Analysis

The Blame Game [Video]

The Day So Far…

Whether it’s probes into his dealings with Russia, threatening North Korea with fire and fury, or blaming both sides for the deadly violence in Charlottesville, the President of the United States of America is doing a good job at remaining top of Twitter’s trending topics. As such, over the last few months Trump’s disapproval rating has continued to rise but if you were looking purely at the financial markets it would be hard to tell this was the case.

Whether this is complacency or confidence in the underlying economy is hard to tell but it does seem that Trump’s relevance for markets is diminishing. I mention this as there was a school of thought in recent months that with all the distractions the more market sensitive pledges of wide scale fiscal stimulus was at risk of being delayed or even implemented at all. However, what now appears to be the case is that despite the momentary blips of volatility Trump’s unstable manner seems to be priced in to some extent and is now expected by the trading community.

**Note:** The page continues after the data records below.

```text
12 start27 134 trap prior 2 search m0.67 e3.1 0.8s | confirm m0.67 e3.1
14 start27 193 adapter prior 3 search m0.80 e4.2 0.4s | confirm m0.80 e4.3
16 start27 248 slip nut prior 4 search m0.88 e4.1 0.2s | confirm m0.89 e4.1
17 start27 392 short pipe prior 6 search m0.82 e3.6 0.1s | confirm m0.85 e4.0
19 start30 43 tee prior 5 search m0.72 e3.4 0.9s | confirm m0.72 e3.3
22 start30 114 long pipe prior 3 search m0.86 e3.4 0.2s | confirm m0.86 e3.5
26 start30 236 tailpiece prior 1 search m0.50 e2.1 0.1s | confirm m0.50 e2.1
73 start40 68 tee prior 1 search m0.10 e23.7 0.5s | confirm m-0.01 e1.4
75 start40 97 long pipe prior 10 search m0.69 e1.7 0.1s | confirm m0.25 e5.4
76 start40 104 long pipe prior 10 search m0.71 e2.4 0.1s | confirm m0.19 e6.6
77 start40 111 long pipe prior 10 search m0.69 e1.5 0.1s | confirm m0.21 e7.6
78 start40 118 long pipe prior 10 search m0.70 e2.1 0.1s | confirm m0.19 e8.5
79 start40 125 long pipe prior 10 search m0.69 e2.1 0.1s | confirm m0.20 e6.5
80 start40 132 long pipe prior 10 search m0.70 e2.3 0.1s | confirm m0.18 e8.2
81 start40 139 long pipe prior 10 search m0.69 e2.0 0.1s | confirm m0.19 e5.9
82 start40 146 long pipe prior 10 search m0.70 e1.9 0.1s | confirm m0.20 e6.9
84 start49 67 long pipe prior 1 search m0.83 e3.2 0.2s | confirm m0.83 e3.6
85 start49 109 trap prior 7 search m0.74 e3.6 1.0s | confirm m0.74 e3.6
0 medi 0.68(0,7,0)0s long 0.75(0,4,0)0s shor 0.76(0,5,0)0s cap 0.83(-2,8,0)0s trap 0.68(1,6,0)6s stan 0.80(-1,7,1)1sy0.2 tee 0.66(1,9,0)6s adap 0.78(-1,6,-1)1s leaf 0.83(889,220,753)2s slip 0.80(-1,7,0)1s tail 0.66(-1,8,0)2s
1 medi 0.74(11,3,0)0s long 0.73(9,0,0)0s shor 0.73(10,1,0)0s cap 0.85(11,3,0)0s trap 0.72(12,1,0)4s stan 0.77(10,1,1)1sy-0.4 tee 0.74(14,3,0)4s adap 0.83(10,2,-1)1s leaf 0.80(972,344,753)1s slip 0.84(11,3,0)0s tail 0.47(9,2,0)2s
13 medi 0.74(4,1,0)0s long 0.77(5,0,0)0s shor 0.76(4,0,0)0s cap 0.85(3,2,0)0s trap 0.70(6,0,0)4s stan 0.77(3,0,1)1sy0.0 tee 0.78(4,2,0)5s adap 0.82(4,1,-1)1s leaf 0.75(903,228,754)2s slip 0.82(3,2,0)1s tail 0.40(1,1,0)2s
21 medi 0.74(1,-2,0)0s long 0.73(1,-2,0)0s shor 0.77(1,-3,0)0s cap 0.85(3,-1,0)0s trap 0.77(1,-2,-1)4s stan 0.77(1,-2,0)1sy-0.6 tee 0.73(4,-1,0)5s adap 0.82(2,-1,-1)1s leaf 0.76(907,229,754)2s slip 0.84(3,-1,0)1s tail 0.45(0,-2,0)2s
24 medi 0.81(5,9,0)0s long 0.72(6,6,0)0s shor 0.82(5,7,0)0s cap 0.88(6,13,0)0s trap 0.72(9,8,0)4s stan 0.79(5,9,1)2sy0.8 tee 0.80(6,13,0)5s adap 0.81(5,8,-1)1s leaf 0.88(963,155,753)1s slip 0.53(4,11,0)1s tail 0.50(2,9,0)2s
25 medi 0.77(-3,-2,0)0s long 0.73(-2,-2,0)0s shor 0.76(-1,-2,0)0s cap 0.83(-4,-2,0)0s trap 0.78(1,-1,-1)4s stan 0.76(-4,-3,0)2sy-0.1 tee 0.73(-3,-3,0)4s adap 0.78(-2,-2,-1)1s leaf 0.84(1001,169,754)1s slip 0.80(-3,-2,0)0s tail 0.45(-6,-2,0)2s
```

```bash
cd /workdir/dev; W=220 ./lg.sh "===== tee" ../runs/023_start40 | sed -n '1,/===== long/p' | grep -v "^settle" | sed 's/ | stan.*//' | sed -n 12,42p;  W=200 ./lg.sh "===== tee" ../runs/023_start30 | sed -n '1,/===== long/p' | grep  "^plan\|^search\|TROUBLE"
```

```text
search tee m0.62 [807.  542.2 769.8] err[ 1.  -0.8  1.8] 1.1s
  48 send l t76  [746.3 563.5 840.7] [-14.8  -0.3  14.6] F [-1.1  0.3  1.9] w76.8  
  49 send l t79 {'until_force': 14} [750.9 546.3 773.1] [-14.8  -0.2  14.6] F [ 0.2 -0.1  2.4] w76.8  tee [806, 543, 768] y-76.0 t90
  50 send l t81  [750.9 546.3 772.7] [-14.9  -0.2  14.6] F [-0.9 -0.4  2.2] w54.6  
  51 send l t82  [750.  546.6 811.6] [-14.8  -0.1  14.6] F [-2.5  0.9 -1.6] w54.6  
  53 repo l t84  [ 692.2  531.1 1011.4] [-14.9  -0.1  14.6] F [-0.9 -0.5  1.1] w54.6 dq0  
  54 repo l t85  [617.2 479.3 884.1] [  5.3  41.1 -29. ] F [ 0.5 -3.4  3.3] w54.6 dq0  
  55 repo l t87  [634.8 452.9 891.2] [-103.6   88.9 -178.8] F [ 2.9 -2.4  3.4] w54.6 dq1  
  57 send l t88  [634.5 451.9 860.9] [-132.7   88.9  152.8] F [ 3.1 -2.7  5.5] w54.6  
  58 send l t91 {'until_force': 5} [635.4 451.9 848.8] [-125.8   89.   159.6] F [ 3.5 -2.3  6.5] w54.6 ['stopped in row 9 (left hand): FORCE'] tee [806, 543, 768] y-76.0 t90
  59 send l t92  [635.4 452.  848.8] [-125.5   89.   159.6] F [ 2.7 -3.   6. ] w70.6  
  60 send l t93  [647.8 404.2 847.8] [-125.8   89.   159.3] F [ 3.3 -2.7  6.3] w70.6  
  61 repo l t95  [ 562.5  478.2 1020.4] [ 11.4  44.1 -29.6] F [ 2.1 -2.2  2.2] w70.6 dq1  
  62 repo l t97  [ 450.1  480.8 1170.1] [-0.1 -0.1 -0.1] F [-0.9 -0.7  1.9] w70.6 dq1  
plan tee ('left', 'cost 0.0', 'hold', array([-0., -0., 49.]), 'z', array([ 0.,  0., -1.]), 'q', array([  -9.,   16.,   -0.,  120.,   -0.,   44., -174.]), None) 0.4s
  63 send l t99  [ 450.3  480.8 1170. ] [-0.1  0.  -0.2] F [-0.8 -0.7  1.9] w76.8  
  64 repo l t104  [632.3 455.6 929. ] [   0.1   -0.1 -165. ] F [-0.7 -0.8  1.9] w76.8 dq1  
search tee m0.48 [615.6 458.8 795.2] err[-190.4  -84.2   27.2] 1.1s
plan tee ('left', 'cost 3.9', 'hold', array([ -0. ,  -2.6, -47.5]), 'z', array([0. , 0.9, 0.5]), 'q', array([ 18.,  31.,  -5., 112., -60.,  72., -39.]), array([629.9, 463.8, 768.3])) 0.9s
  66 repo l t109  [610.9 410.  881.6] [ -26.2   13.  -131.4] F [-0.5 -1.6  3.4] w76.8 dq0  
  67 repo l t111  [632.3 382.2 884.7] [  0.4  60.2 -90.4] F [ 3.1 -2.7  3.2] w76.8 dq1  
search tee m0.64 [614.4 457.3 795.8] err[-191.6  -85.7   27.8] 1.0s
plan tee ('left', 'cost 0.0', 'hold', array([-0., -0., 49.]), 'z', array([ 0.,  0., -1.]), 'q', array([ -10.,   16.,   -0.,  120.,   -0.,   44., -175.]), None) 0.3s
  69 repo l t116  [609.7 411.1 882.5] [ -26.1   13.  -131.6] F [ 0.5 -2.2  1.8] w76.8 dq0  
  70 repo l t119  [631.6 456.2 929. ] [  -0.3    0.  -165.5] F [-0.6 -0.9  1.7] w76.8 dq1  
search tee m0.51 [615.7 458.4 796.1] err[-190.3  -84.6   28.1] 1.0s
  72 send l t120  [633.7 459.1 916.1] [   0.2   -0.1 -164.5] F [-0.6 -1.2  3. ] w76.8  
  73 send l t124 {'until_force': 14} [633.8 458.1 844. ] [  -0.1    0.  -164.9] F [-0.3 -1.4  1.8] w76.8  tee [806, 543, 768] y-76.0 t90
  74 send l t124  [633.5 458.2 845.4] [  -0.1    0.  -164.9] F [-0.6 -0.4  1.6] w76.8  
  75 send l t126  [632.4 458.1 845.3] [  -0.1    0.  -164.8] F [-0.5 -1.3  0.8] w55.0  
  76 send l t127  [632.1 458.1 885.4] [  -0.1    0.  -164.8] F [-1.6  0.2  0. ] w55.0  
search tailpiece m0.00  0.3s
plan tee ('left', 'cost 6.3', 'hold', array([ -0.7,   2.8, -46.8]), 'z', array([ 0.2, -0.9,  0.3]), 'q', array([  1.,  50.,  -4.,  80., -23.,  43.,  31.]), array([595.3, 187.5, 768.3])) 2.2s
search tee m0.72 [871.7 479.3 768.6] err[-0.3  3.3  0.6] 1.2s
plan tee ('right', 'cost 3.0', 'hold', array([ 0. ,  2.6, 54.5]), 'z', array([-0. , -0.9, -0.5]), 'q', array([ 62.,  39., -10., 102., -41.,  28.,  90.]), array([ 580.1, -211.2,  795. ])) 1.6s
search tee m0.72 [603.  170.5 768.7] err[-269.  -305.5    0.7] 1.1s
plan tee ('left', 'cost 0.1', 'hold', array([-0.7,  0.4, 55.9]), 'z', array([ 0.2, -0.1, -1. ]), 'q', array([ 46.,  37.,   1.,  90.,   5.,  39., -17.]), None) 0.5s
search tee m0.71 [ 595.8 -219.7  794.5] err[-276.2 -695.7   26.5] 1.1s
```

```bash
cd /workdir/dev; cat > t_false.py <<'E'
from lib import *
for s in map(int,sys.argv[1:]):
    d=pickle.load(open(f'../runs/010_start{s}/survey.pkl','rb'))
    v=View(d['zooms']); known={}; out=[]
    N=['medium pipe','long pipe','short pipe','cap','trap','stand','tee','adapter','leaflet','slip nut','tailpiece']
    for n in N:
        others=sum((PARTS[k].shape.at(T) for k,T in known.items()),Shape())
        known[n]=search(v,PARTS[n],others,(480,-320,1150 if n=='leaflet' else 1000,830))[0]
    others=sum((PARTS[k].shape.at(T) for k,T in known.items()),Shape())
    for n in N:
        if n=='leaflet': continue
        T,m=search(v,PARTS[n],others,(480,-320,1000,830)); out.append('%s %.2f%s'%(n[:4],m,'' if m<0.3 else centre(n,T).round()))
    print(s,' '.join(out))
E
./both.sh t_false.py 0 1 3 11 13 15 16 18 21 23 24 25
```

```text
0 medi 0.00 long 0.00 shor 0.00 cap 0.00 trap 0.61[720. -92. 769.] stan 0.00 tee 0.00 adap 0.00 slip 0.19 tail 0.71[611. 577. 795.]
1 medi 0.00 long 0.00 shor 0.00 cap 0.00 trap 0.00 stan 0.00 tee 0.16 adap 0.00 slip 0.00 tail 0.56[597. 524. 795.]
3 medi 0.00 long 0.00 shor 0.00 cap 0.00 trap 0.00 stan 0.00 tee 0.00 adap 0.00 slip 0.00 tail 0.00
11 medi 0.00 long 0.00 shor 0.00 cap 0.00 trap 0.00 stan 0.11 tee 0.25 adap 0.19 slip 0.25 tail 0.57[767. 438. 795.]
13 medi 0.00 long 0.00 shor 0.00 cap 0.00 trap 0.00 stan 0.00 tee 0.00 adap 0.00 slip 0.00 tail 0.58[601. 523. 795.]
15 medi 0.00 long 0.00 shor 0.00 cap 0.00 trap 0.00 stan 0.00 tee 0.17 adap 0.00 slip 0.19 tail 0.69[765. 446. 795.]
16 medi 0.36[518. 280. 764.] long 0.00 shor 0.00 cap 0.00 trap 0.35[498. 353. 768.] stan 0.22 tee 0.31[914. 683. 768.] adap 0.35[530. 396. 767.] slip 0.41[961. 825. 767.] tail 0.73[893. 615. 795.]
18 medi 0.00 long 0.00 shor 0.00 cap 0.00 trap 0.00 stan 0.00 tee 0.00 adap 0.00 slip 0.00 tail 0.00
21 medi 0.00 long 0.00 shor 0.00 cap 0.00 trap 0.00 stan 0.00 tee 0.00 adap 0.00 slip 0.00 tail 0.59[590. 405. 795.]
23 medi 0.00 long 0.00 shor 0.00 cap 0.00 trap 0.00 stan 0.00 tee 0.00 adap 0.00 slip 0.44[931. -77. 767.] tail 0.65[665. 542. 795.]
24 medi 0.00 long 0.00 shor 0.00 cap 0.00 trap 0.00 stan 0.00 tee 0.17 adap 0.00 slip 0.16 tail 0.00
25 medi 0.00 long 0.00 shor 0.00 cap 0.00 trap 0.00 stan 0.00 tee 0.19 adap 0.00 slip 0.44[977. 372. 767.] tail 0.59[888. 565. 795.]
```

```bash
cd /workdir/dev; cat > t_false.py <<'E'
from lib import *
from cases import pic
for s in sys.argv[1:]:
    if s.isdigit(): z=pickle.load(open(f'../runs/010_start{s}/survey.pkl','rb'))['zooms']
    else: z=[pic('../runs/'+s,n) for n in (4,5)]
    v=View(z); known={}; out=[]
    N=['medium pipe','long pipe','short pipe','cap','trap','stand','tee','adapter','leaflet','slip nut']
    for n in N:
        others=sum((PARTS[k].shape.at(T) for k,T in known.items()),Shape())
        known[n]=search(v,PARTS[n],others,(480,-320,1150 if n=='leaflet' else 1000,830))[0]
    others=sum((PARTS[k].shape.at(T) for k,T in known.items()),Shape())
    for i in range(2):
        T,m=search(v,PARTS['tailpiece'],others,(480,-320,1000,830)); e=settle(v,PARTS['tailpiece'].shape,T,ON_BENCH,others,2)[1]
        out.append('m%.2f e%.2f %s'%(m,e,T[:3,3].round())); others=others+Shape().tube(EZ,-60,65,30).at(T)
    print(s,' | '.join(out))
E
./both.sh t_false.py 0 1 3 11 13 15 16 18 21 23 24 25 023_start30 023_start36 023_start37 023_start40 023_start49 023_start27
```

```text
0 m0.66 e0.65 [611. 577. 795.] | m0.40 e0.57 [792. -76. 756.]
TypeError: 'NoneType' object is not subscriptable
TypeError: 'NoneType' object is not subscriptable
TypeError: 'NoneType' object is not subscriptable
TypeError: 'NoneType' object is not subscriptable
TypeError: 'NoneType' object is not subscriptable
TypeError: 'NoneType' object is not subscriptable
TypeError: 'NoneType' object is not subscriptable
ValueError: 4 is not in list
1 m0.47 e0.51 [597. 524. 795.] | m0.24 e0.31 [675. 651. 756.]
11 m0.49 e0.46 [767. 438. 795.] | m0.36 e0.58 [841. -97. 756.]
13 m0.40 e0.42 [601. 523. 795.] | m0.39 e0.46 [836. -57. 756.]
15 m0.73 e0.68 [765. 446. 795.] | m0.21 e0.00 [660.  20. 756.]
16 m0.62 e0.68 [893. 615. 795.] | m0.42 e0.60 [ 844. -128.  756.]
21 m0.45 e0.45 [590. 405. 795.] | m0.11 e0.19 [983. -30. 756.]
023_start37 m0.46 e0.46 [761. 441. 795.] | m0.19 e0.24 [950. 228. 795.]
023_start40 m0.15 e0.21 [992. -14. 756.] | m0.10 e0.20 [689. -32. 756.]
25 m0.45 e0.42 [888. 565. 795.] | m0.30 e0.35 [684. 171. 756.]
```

Moving away from Trump and back to financial markets, UK economic data has been back in focus and after yesterday’s slightly weaker CPI reading the latest wage numbers outpaced expectations while unemployment for the second quarter dropped to a 42-year low. As such, GBP/USD has reversed some of the losses seen on Tuesday but has encountered resistance at the daily pivot level in the futures market just above the 1.2900 handle.

Elsewhere, EUR/USD has also had a volatile start to the day firstly seeing some weakness on the back of a Reuters source report suggesting Mario Draghi will not deliver a new policy message at the upcoming Jackson Hole conference, putting aside any market concerns that his first appearance at the event in 3-yrs may have been used to deliver a hawkish surprise. However, the currency soon reversed following the latest flash GDP estimate for the EU which confirmed the Euro-area is well on track.

 

The Day Ahead…

Our strategies for this afternoon are a repeat of yesterday in that it is only the S&P that we remain more positive on with short plays prepared for EUR/USD, T-notes and WTI crude. From a calendar perspective the housing data is unlikely to draw much attention but the DoE oil inventory numbers could be interesting. Last night we saw the headline API crude number show a drawdown of 9.2mln (Exp. -472k), the largest draw since September 2016. However, negating some of the bullish interpretation was the Cushing build (+1.7mln vs Exp. +700k) and gasoline number which had its second weekly build in a row (+301k vs Exp. -450k). Although on balance the outlying nature of the headline has seen WTI crude futures drift higher this morning the mixed nature of the overall report, with the release of the US output figure, will further complicate the initial reaction later with the best advice to await clarification on the full report rather than jumping in aggressively when the numbers hit at 3.30pm this afternoon.

Finally, the FOMC minutes of the July meeting are due at 7pm with economists at Deutsche Bank expecting the committee to remain on course to announce the commencement of its balance sheet unwind at the September meeting with a lively debate likely to have taken place on the outlook for inflation.